As a separate organization, the League of Armenian Social Democrats was to be short-lived. The internationalist Armenian left in the Caucasus was rapidly reaching the conclusion that a common organization of all the socialists in the Caucasus was needed rather than an explicitly Armenian one. On this basis, in March 1903 the League joined the Caucasus Organization of the Russian Social Democratic Labor Party, which was made up of the editorial committee of Brztola (Struggle) of the Georgian marxists and Proletaryat as well as the party committees in Tbilisi, Baku and Batumi. The united organization started publishing Proletari Krive (Proletarian Struggle), a new publication in Georgian, Armenian and Russian. Following the Menshevik/Bolshevik split in the RSDLP in August 1903, prominent militants of the old League of Armenian Social Democrats such as Melik Melikian, Achot Khoumerian and Assadour Kakhoyan were led by Shaumian to become some of the first Armenian Bolsheviks.9 Other leaders of the old League such as Arshak Zubarian, who was to become a deputy in the Duma, and Aramayis Erzinkian, sided with Menshevism.10

The Caucasian Gevorg Gharadjian, one of the leaders of the Marxist Armenian Workers’ Group who had not been involved in the League of Armenian Social Democrats due to his arrest in 1902, was undecided between Menshevism and Bolshevism,11 but following his release from prison he was to have a serious influence on developments inside the Revolutionary Hunchak Party. Gharadjian began to argue strongly that members of the Party in the Caucasus should join the RSDLP.12 Following the increase in state repression against Armenians in the Caucasus after 1903 the Hunchak Party had been growing rapidly.13 As the class struggle intensified a left wing emerged within the Party arguing that the members in the Caucasus should join the RSDLP while the party continued the struggle in the Ottoman Empire. The leaders of this left wing were none other than those who had been among the Party’s founders such as Avetis Nazarbekian, Mariam Vardanian and Ruben Khan-Azat. The conservative faction was led by an Armenian militant called Stepan Sapah-Gulian, born in Nakhchivan yet active in Turkey. After the factional struggle intensified between 1903 and 1905, the two sides finally confronted each other at the congress held in Paris in 1905. The conservatives led by Sapah-Gulian had the upper hand and stressed the unity of the Hunchak Party.
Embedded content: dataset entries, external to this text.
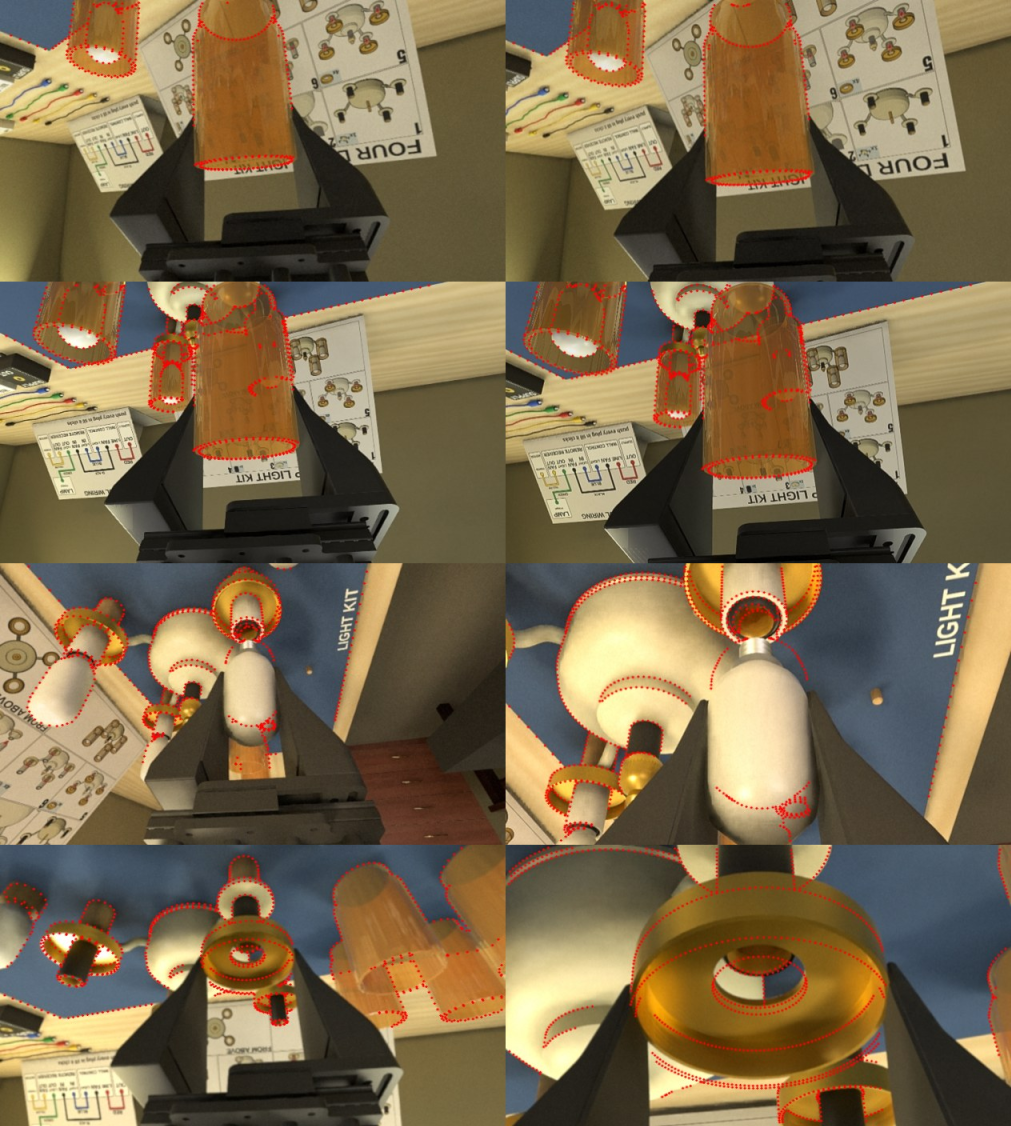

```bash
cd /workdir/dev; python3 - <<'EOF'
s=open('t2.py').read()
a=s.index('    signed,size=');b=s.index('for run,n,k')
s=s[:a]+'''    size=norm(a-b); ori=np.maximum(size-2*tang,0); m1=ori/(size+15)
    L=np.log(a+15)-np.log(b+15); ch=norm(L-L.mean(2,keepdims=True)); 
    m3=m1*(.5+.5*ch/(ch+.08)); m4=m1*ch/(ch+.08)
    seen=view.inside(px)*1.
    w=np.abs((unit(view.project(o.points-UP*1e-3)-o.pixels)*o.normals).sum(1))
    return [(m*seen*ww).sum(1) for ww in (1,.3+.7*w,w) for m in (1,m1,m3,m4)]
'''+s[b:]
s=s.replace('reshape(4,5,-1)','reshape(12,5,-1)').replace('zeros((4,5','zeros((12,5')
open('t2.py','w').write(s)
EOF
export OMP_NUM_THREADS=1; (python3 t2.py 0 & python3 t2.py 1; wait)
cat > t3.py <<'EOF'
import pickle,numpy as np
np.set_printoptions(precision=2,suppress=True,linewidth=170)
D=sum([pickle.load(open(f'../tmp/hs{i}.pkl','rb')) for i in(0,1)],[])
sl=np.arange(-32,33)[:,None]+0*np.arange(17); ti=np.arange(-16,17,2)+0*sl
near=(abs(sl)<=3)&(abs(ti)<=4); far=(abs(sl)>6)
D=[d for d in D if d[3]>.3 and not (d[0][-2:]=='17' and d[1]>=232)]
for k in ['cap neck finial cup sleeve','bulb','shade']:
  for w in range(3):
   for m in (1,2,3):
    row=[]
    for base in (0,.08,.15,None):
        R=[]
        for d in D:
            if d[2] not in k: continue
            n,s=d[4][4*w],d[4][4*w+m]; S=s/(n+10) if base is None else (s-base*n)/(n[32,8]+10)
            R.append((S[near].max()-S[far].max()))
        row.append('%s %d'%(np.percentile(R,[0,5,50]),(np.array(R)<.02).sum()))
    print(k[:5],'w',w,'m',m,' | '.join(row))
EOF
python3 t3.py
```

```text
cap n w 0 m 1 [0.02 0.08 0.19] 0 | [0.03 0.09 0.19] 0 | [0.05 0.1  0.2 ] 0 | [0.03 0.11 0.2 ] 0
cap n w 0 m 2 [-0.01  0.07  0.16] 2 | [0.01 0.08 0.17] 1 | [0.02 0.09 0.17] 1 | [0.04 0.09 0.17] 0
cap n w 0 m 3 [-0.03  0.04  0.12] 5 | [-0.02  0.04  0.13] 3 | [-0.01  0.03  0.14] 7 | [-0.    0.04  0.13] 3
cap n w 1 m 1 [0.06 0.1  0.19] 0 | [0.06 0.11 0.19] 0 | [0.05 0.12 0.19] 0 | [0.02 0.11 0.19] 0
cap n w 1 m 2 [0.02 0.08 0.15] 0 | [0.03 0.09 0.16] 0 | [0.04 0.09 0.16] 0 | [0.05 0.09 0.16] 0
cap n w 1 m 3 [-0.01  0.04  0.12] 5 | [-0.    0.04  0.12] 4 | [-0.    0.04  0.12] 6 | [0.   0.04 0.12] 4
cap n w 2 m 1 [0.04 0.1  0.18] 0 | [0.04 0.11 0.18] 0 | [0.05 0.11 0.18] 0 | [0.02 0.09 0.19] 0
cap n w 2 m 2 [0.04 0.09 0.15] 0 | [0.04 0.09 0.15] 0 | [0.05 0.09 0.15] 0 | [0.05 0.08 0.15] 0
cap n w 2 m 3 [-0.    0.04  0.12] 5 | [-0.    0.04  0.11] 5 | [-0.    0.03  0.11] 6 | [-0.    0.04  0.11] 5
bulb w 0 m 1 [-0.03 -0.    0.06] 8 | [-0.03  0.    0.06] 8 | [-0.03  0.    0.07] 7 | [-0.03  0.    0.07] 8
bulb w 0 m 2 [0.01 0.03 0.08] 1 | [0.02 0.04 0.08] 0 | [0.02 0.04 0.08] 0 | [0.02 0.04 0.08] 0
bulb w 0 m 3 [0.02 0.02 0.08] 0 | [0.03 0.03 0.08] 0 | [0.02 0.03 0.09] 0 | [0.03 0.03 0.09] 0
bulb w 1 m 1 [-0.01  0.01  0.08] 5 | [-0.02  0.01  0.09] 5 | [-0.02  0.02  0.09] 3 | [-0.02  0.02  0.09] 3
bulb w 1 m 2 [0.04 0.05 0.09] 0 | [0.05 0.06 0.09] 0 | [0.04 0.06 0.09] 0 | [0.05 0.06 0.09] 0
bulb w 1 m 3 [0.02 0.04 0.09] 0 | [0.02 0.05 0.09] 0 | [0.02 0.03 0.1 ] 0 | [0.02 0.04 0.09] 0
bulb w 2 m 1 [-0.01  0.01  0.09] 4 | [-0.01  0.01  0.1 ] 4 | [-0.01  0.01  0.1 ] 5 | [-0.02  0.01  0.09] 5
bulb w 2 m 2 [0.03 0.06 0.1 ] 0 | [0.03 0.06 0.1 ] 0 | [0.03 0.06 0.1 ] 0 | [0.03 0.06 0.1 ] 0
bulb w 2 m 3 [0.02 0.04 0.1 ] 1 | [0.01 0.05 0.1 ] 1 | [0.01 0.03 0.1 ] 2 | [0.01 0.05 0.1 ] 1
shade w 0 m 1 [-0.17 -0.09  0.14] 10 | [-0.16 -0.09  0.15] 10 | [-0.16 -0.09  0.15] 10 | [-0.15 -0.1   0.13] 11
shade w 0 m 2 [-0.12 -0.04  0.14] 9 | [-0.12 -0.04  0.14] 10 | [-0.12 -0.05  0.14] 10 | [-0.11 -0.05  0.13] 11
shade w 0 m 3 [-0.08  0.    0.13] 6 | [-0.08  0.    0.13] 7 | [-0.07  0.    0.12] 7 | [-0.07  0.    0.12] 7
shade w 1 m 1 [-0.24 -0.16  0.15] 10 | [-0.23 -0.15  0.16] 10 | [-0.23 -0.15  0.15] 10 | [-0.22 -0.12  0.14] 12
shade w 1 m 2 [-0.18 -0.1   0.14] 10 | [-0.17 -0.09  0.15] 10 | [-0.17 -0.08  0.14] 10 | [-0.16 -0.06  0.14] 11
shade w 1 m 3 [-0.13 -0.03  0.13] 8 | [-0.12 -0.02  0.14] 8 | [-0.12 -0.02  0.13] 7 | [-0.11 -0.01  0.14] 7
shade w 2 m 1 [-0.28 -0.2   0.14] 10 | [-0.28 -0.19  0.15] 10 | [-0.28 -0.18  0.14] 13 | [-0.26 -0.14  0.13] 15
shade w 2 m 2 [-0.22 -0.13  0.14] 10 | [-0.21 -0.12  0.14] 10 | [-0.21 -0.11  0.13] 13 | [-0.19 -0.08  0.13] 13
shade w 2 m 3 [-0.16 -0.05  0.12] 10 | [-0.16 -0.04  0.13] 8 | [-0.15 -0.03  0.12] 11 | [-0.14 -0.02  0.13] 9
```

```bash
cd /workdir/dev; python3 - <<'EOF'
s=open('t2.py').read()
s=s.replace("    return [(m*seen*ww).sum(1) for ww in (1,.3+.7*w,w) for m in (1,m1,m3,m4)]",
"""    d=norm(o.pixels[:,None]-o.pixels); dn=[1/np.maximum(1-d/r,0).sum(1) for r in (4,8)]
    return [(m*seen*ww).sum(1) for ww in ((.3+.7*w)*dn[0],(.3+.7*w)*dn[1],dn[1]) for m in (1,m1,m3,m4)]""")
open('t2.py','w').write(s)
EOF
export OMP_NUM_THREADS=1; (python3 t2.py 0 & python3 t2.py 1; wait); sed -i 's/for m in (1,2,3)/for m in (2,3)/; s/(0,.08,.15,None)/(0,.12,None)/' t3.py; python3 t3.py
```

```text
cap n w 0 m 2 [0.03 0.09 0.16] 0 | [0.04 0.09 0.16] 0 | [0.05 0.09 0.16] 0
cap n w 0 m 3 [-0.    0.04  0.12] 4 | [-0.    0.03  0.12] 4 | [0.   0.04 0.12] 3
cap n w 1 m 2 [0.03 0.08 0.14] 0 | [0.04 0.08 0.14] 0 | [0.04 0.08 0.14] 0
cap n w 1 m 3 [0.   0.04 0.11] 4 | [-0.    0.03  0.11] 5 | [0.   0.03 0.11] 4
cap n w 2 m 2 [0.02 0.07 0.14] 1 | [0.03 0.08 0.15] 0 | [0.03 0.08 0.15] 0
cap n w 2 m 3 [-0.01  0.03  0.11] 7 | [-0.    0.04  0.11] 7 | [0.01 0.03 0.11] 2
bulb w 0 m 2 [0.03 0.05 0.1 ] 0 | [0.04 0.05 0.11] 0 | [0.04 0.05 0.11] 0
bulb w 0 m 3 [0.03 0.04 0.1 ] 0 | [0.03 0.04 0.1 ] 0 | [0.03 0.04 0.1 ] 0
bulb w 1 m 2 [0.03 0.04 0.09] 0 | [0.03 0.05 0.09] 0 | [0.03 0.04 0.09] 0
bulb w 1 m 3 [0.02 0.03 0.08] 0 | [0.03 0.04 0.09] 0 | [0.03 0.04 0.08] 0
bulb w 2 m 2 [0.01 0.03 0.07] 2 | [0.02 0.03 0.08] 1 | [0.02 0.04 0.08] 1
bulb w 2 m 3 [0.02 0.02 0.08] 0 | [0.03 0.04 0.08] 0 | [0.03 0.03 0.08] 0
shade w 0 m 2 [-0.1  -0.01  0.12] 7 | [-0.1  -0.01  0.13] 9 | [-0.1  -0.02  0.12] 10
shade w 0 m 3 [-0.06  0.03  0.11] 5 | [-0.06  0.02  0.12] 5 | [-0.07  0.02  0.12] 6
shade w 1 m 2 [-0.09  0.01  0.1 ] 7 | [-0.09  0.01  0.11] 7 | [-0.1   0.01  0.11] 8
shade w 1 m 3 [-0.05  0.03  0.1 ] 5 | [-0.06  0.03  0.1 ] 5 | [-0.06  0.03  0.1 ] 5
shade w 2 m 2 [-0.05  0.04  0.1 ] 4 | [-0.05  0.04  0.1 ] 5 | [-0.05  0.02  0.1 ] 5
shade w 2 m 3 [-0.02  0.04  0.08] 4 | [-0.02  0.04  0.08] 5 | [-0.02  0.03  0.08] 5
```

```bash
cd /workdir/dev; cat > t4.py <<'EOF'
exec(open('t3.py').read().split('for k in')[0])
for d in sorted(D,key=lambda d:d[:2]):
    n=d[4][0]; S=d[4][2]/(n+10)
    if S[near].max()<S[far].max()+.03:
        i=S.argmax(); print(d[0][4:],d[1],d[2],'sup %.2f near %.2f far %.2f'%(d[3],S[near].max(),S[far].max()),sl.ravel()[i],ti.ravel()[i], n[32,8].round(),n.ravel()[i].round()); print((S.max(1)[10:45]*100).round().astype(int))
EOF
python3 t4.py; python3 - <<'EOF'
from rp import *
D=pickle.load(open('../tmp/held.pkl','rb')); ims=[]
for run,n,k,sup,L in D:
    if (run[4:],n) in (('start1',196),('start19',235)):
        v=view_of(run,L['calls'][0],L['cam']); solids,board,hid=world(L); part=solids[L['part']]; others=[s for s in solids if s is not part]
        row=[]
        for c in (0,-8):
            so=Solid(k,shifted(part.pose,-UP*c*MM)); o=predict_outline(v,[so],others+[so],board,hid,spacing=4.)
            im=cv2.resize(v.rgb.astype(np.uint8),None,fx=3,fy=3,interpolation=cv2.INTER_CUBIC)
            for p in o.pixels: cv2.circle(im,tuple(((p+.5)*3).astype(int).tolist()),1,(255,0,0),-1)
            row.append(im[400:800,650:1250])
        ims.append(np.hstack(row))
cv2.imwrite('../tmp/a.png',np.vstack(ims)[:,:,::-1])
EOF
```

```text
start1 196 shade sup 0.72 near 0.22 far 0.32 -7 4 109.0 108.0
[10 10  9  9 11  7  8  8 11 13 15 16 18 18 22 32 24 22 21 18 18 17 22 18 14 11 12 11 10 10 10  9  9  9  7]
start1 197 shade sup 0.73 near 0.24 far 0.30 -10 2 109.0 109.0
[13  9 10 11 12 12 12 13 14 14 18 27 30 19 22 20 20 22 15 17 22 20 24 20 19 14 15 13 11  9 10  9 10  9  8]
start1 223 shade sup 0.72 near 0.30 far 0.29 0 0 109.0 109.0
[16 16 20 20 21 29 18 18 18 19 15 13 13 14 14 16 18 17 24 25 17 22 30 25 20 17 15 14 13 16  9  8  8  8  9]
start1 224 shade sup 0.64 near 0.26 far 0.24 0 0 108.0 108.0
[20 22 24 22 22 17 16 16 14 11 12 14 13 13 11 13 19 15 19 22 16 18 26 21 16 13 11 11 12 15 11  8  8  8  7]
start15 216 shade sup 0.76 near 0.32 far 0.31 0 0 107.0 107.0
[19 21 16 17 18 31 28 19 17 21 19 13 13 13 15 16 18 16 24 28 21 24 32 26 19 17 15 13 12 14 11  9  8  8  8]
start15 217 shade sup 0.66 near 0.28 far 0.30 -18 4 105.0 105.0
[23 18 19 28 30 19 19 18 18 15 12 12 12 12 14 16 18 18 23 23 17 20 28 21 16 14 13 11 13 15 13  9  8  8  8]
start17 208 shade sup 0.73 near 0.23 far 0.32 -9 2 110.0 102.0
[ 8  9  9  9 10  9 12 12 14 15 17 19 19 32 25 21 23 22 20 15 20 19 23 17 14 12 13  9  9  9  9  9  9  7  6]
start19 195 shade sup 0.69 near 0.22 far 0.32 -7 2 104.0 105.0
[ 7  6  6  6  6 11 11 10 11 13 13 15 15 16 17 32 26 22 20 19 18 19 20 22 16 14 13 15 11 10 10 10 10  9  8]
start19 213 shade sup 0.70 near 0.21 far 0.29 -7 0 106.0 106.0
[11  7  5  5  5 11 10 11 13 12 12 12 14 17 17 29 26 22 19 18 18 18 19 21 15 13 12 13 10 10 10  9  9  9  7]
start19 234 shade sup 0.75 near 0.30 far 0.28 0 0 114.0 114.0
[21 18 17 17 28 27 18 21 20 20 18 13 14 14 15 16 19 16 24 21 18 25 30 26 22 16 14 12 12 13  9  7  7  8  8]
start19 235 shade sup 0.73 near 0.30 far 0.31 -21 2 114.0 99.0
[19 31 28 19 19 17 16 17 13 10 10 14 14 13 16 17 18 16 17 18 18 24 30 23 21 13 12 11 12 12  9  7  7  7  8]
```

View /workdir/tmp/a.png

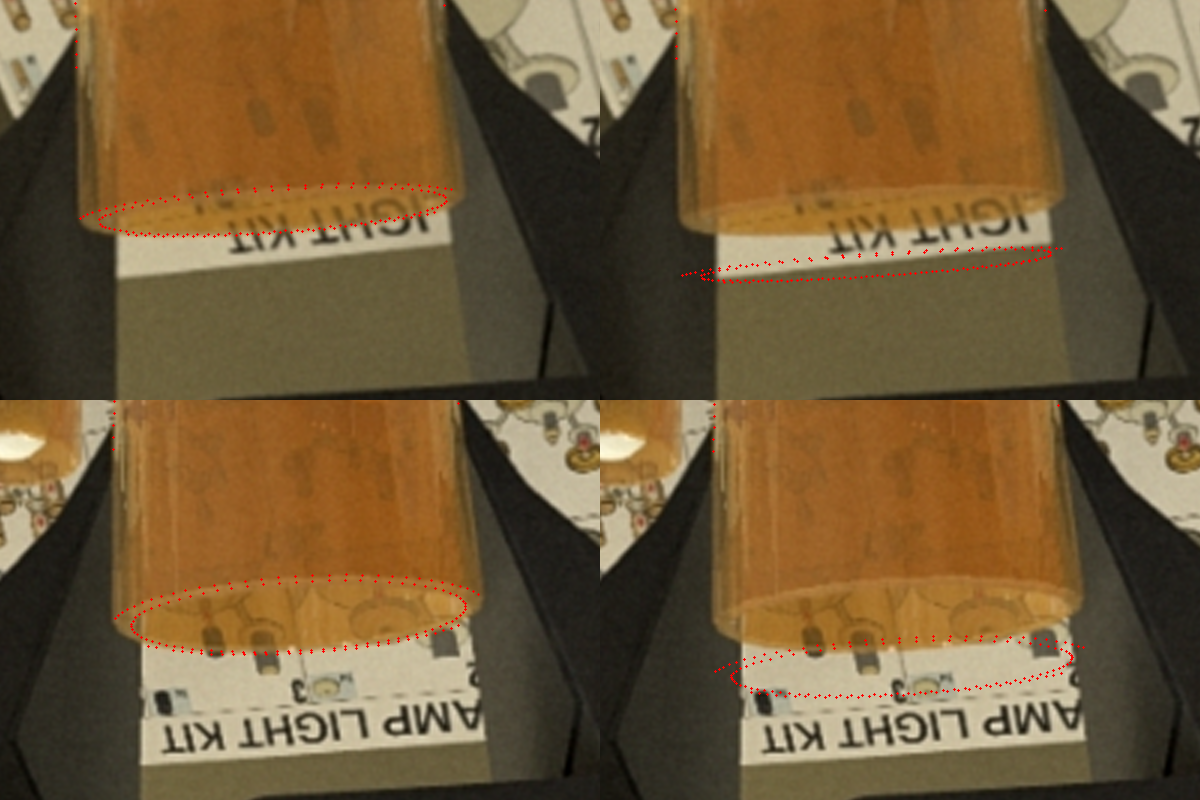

However, on returning from the congress, the Caucasus-based left wing declared that it did not recognize the congress decisions and entered the RSDLP. Like Gharadjian, leaders such as Nazarbekian, Vardanian and Khan-Azat, did not side with either the Mensheviks or the Bolsheviks and adopted only the program of the RSDLP. But some Hunchak organizations in cities like Yerevan and Baku joined the Bolsheviks.14

The internationalist attitude adopted by a great majority of the Armenian socialists of the Caucasus was determined on the basis of the interests of both the Armenian workers in the region as well as those of the proletariat in the Caucasus in general. On the other hand, the Armenian socialists in the Caucasus held the view that the liberation of the Ottoman Armenians could only take place through a revolution in Russia and in some cases came close to completely rejecting the need for any political work in the Ottoman Empire at all. Such an attitude was far from being adequate or convincing either for Armenian socialists in the Ottoman Empire or for those in the Caucasus who had come from the Ottoman Empire and still had ties there. The faction led by Nazarbekian among the Hunchaks was clearly on the left, yet Sapah-Gulian and his comrades weren't actually very far on Nazarbekian's right – developments in class struggle had pulled the Hunchaks as a whole to the left.15 The decision taken by Sapah-Gulian and his supporters in the 1905 congress was expressed as “realizing proletarian revolutionary activities in the Caucasus and struggling to form a political democracy based on marxist principles in Turkey”.16 The congress also added ‘social democrat’ to the party name. After a final change of name at the 1909 congress held in Constantinople, the organization was known as the Social Democrat Hunchak Party.17

In the Caucasus a new socialist organization more interested in the problems of the Ottoman Armenians emerged. The Social Democratic Armenian Workers’ Organization was formed in 1903 by a mixed bunch, some coming from Caucasian Hunchak organizations and others, possibly a majority, who had been introduced to marxism as students in Europe through the writings of Plekhanov and Kautsky. Although this organization was interested in Ottoman problems, seeing itself as an internationalist organization and being especially critical of the nationalism of the Dashnaks, it was primarily a reaction against the internationalism of the Caucasian socialists. It was not on the right wing of the Caucasian movement alone: it also openly proclaimed the influence on its ideology of right wing tendencies in international social democracy such as the Jewish Bund and the Austrian marxists. On the national question, the organization’s position was essentially right wing, emphasizing national differences rather than the common interests of workers from different nationalities. The demand of the Social Democratic Armenian Workers’ Organization to be recognized as the sole representative of the Armenian proletariat was received coldly by the Caucasian social democrats; the organization never became as large as the Jewish Bund which so inspired it, and it remained a fairly insignificant right-socialist tendency in a land where workers’ struggles created a strong tendency towards class unity.18 The most significant work directed towards Armenian social democracy in the Ottoman Empire was to be done by Armenian socialists in the Caucasus who had emigrated from the Ottoman Empire.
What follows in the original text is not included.